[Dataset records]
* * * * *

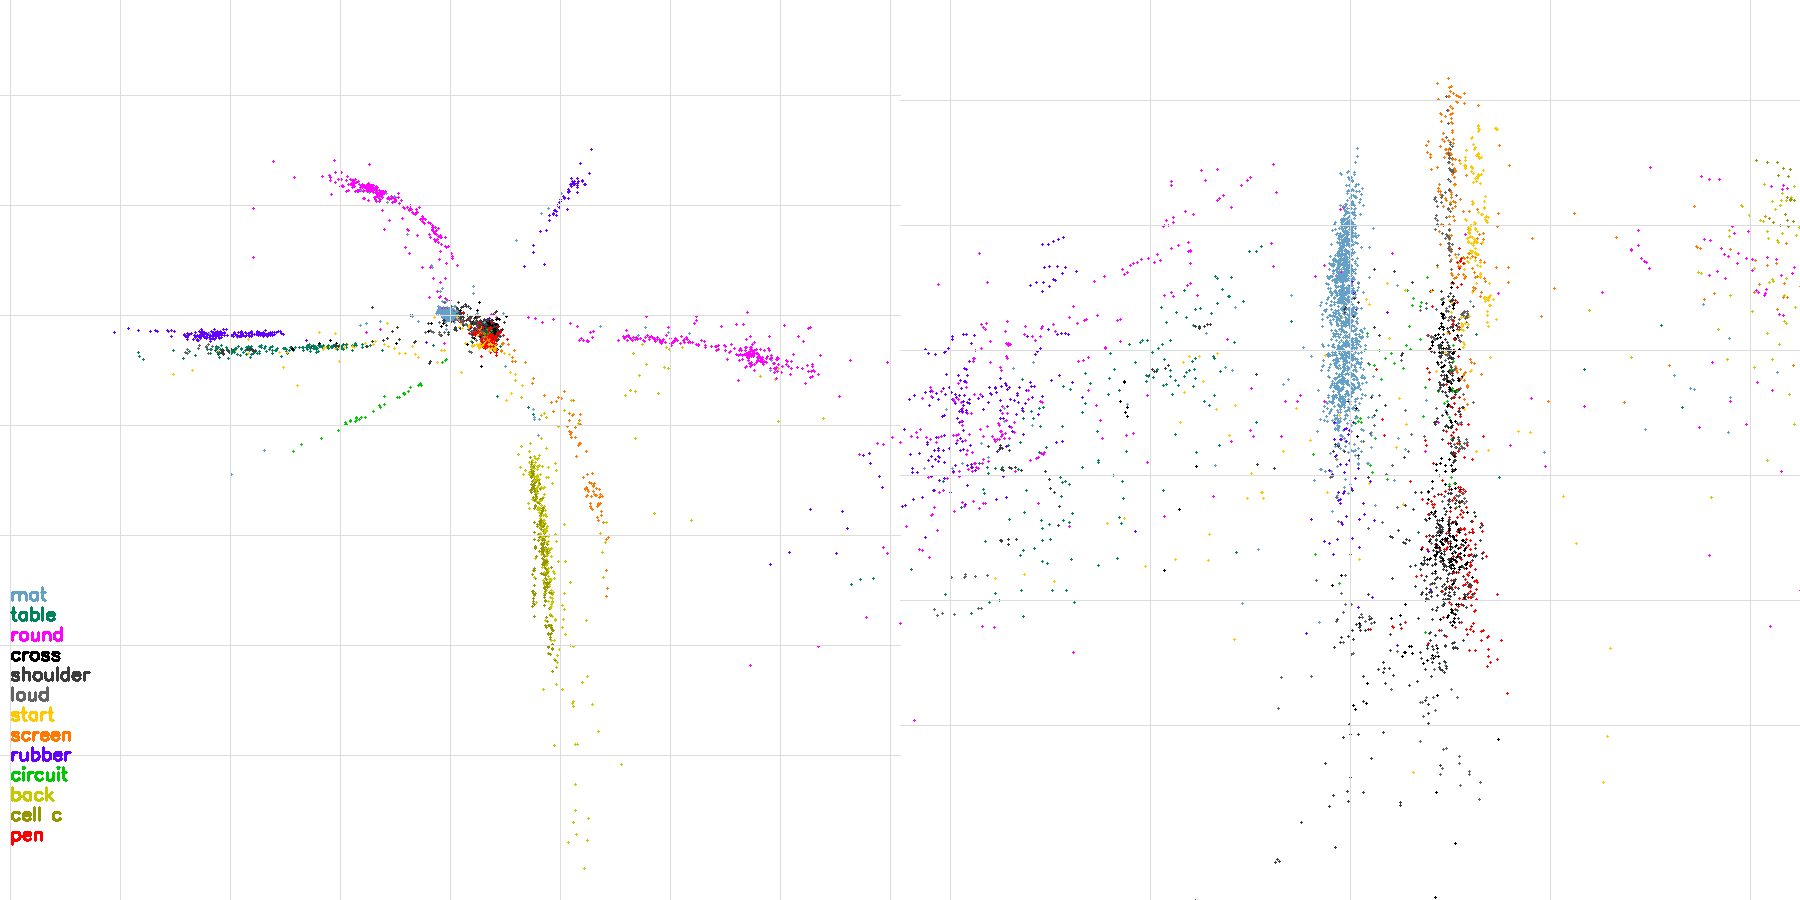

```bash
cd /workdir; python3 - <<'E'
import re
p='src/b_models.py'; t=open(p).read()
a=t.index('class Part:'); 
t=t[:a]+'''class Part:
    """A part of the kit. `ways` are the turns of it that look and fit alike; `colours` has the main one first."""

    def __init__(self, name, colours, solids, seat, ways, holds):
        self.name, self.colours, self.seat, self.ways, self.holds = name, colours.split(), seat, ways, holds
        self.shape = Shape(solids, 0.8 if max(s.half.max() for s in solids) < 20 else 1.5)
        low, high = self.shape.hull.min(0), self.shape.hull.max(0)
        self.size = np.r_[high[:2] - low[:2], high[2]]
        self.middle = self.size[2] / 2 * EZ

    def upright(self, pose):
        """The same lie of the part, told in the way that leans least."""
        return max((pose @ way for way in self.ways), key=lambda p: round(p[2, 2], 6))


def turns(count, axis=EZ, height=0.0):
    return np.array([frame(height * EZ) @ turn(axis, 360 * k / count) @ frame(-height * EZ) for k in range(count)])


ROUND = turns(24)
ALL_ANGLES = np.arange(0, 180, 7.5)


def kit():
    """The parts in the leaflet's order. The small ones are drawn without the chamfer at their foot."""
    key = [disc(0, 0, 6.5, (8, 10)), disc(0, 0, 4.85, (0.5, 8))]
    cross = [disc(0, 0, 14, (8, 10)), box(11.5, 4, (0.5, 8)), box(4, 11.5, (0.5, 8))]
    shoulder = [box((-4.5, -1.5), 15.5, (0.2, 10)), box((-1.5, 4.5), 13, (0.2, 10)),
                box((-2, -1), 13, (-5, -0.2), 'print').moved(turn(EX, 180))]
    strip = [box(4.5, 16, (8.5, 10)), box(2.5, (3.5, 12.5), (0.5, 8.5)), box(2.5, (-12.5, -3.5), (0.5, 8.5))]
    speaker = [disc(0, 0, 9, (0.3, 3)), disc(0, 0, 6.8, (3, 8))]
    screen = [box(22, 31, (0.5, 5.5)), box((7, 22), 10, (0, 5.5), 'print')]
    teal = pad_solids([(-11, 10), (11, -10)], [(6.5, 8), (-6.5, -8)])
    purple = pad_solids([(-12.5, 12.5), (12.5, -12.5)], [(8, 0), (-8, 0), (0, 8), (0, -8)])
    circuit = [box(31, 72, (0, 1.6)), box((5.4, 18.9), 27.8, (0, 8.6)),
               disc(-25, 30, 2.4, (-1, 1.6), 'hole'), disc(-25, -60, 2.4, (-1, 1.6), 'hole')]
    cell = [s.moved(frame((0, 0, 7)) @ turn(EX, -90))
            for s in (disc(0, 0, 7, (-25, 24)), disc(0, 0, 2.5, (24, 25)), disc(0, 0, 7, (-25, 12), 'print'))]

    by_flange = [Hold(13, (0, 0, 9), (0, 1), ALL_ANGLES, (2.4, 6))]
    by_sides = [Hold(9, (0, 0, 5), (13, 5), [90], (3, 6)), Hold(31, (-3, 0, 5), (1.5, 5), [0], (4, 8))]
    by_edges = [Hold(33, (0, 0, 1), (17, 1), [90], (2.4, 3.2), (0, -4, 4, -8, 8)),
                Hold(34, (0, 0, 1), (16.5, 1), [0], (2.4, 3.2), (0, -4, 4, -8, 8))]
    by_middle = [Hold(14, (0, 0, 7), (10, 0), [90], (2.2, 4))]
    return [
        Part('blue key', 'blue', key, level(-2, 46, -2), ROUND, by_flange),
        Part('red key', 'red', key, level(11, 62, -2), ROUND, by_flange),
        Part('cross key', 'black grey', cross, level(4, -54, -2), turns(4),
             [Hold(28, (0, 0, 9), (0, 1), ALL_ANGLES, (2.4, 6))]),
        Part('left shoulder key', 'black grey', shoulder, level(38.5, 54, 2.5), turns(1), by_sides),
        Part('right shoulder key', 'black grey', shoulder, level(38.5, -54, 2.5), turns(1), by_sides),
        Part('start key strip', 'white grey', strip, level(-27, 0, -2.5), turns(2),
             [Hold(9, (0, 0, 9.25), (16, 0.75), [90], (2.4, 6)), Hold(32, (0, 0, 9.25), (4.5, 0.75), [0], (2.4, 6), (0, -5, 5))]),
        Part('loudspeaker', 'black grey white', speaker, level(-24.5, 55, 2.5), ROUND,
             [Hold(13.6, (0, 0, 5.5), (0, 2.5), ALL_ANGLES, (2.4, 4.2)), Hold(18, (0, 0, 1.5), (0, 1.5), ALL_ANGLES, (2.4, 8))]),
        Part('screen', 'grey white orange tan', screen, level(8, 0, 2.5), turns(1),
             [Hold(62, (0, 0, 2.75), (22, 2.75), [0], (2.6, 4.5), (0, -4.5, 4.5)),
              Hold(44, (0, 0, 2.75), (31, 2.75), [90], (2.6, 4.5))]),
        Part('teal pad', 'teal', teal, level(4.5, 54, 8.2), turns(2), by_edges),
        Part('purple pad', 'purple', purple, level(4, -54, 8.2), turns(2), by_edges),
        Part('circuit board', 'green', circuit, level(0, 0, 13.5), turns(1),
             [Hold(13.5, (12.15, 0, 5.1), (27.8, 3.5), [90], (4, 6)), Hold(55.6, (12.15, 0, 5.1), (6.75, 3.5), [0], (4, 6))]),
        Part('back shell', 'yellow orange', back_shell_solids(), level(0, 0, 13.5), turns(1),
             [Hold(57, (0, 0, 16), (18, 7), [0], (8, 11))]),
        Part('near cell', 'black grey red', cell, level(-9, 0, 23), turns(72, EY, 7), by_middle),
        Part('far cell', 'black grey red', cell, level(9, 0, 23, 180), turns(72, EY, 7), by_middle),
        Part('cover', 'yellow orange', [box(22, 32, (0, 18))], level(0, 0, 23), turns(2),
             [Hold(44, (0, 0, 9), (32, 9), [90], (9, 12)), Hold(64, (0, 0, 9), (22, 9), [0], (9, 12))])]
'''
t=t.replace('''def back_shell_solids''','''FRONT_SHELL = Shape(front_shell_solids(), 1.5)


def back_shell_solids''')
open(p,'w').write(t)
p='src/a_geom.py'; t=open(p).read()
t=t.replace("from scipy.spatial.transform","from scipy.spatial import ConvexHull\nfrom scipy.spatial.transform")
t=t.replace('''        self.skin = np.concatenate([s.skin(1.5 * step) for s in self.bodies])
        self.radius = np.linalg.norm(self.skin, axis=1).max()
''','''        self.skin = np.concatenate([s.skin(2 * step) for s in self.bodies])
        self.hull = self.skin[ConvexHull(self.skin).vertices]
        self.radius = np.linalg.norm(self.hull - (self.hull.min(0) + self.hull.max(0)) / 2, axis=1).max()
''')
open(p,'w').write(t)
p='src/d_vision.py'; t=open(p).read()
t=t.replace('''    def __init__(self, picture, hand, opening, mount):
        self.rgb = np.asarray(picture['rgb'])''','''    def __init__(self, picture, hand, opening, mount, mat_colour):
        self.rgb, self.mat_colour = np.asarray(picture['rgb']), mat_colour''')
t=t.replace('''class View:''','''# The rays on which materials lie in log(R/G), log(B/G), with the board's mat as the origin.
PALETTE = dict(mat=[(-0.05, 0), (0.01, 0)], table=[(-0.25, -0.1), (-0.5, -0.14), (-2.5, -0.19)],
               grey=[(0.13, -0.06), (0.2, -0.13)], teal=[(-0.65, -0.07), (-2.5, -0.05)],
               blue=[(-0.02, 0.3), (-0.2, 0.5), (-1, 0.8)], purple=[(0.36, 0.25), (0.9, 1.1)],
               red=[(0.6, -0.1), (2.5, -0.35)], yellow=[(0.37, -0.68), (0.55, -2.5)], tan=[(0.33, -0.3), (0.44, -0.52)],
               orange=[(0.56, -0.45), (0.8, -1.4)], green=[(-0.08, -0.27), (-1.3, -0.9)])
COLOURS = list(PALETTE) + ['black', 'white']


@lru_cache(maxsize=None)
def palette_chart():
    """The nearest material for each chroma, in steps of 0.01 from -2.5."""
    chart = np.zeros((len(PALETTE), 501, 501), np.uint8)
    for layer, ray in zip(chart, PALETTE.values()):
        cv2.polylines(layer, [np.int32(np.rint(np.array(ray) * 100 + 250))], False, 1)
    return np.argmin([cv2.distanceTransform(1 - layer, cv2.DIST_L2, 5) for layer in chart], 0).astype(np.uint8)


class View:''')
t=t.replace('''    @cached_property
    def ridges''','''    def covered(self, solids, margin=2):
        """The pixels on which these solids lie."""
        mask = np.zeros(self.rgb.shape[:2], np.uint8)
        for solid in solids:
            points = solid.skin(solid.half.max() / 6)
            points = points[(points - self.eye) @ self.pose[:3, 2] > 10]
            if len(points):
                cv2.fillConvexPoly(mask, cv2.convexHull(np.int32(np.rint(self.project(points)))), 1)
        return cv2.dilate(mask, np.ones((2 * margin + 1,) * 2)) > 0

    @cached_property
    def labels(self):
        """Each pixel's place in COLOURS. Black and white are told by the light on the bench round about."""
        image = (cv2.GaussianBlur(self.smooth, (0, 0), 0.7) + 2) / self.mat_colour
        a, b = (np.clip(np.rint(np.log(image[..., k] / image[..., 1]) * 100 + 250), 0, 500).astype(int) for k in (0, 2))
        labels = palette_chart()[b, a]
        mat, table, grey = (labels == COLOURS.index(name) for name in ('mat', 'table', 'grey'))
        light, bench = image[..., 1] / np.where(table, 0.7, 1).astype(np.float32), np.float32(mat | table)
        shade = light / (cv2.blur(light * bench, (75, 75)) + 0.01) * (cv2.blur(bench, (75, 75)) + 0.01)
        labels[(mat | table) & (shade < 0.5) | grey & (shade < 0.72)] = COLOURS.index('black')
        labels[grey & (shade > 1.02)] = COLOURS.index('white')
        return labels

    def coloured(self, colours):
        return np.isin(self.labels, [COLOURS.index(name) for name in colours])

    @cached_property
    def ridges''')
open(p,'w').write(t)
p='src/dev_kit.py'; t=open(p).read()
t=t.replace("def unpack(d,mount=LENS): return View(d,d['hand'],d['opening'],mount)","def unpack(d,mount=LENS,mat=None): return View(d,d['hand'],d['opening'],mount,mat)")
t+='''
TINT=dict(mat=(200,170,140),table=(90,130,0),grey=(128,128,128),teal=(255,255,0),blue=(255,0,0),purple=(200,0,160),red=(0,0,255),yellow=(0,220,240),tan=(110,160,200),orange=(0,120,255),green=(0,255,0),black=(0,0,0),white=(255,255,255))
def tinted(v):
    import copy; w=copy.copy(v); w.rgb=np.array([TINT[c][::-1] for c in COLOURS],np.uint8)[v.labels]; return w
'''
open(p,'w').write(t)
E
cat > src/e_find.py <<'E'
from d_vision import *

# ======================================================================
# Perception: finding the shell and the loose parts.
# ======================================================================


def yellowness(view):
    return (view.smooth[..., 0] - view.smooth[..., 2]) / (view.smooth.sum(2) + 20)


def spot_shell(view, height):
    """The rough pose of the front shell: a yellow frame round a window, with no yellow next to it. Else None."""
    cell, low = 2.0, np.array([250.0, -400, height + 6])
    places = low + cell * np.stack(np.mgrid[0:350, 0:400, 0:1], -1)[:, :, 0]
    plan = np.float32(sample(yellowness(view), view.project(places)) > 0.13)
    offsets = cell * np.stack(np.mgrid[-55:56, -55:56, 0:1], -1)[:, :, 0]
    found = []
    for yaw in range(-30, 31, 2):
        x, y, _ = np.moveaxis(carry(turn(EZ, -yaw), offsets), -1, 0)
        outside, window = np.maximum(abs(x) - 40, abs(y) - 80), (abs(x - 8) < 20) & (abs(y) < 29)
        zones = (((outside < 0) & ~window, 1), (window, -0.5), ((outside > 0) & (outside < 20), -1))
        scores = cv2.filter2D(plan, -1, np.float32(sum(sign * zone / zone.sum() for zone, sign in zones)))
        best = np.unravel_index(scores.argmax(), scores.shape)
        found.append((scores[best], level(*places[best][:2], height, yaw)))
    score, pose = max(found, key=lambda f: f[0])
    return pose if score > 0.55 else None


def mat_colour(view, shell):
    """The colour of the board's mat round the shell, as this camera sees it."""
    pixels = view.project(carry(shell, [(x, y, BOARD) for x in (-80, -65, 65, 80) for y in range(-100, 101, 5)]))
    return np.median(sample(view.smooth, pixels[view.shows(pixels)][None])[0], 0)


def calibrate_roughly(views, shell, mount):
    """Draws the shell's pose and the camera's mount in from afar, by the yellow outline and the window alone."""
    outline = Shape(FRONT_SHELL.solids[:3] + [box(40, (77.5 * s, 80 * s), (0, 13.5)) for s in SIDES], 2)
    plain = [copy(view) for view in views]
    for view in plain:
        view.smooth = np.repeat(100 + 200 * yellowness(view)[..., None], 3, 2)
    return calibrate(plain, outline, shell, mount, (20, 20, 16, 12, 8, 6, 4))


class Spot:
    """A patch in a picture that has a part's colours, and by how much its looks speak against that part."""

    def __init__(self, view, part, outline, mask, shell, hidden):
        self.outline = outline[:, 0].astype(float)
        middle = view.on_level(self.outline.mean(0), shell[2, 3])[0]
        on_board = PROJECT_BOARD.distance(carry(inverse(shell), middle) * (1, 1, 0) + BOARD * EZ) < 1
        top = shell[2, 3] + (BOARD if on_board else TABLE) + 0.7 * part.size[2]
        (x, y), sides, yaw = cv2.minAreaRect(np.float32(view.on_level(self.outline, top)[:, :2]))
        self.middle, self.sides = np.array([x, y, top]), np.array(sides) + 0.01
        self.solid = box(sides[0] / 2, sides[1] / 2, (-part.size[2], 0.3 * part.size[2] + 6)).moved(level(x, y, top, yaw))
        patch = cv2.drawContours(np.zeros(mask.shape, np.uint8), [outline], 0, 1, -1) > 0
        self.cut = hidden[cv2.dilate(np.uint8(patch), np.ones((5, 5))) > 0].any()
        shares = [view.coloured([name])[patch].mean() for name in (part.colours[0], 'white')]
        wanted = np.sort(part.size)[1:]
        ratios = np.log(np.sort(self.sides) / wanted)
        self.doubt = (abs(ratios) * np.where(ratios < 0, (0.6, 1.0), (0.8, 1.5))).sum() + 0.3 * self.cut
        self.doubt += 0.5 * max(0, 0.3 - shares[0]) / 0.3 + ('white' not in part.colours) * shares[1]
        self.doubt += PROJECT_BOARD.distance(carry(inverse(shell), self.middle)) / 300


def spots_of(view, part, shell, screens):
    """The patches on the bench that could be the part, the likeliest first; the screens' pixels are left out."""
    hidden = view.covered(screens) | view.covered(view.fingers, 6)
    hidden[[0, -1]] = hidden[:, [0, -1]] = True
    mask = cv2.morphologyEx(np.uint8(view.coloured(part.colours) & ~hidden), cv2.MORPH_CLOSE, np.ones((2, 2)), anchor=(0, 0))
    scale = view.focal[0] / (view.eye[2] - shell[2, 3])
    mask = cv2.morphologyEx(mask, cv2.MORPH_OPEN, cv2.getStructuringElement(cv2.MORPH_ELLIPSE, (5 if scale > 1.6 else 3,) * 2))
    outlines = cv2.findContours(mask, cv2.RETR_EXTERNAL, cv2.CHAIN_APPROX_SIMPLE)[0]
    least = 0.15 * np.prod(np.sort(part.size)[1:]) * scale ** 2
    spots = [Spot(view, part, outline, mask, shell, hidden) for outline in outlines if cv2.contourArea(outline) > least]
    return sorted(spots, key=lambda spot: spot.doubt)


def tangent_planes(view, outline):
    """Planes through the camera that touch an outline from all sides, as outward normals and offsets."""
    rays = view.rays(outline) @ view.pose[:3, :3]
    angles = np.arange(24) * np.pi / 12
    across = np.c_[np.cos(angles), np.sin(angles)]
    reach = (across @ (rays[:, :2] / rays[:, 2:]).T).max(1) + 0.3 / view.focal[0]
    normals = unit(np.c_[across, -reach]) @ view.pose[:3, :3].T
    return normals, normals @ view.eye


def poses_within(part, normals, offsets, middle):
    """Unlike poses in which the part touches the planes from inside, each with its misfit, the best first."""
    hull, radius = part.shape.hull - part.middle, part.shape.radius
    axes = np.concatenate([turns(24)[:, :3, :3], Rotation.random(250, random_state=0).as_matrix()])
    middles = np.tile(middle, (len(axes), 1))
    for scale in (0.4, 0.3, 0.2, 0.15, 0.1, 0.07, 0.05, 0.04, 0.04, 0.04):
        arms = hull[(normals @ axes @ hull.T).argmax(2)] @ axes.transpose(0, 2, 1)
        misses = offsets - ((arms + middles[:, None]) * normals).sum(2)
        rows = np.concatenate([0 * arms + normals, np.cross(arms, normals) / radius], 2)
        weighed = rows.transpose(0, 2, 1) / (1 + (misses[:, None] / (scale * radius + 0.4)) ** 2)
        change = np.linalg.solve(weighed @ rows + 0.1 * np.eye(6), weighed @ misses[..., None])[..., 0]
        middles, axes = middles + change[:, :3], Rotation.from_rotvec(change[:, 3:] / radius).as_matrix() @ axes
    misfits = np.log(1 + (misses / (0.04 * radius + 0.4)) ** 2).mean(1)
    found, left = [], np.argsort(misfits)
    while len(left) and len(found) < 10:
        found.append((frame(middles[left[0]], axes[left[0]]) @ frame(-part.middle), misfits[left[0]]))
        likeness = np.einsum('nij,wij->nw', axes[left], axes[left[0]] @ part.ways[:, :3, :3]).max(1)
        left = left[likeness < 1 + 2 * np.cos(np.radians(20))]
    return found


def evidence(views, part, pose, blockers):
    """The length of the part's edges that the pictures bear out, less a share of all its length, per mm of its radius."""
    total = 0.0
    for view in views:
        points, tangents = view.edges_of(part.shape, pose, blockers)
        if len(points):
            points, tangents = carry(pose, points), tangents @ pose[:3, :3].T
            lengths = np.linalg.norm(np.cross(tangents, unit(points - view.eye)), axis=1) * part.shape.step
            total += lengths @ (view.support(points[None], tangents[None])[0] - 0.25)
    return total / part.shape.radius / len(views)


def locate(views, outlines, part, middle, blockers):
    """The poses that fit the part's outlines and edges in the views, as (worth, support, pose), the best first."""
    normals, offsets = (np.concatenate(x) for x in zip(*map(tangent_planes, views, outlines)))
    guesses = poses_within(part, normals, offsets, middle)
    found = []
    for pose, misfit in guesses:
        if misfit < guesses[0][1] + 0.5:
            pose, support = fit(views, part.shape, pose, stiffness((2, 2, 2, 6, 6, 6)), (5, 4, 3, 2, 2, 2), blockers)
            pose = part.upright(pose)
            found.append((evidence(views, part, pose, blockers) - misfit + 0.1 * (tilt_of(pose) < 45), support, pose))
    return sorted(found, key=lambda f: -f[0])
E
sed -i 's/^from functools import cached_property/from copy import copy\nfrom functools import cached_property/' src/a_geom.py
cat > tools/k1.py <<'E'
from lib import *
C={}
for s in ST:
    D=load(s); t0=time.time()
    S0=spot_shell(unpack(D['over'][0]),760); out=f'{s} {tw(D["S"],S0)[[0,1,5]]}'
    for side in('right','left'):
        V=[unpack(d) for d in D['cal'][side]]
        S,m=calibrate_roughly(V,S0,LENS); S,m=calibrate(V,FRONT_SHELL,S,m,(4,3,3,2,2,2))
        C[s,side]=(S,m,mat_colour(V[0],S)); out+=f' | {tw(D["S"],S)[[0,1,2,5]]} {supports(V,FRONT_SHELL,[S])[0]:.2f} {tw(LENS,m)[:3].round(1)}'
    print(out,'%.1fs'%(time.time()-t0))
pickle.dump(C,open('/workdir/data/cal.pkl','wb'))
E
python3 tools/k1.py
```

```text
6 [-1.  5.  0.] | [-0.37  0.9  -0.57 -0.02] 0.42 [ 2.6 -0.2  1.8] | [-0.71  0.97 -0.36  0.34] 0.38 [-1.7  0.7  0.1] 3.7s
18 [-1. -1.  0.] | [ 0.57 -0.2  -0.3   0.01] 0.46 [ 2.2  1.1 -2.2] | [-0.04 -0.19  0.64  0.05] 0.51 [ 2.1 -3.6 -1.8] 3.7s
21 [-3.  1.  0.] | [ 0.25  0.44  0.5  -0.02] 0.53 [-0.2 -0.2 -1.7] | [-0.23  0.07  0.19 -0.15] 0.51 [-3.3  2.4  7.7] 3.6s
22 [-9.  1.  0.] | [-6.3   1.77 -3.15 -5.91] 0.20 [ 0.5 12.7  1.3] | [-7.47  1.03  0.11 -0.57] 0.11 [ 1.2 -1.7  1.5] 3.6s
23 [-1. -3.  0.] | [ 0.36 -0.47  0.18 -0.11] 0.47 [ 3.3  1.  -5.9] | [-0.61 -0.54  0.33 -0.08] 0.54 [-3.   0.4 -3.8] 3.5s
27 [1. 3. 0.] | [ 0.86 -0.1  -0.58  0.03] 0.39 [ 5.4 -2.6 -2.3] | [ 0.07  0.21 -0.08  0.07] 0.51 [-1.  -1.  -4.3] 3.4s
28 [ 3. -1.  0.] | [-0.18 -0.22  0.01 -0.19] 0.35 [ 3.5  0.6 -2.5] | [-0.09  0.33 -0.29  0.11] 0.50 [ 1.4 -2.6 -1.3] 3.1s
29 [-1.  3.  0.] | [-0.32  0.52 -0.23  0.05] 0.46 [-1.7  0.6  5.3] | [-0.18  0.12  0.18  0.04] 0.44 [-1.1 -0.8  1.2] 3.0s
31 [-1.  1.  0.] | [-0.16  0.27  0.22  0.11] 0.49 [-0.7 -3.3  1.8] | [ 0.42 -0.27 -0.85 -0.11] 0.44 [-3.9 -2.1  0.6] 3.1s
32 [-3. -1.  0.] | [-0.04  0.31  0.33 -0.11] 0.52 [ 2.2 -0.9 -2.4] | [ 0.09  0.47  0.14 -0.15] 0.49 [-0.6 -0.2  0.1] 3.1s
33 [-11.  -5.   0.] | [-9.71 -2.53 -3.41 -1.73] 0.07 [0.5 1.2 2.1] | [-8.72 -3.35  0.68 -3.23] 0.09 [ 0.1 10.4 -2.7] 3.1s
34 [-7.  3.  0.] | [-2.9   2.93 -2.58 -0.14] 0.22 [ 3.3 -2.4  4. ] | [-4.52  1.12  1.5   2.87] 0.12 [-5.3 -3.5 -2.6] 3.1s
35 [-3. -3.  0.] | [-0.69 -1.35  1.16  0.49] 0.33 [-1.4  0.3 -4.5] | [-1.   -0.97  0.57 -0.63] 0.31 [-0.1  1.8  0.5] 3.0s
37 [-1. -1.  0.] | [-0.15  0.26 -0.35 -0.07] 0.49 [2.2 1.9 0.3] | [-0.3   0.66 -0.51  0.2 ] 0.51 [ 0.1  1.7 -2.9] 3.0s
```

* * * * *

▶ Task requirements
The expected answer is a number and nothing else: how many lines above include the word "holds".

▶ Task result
2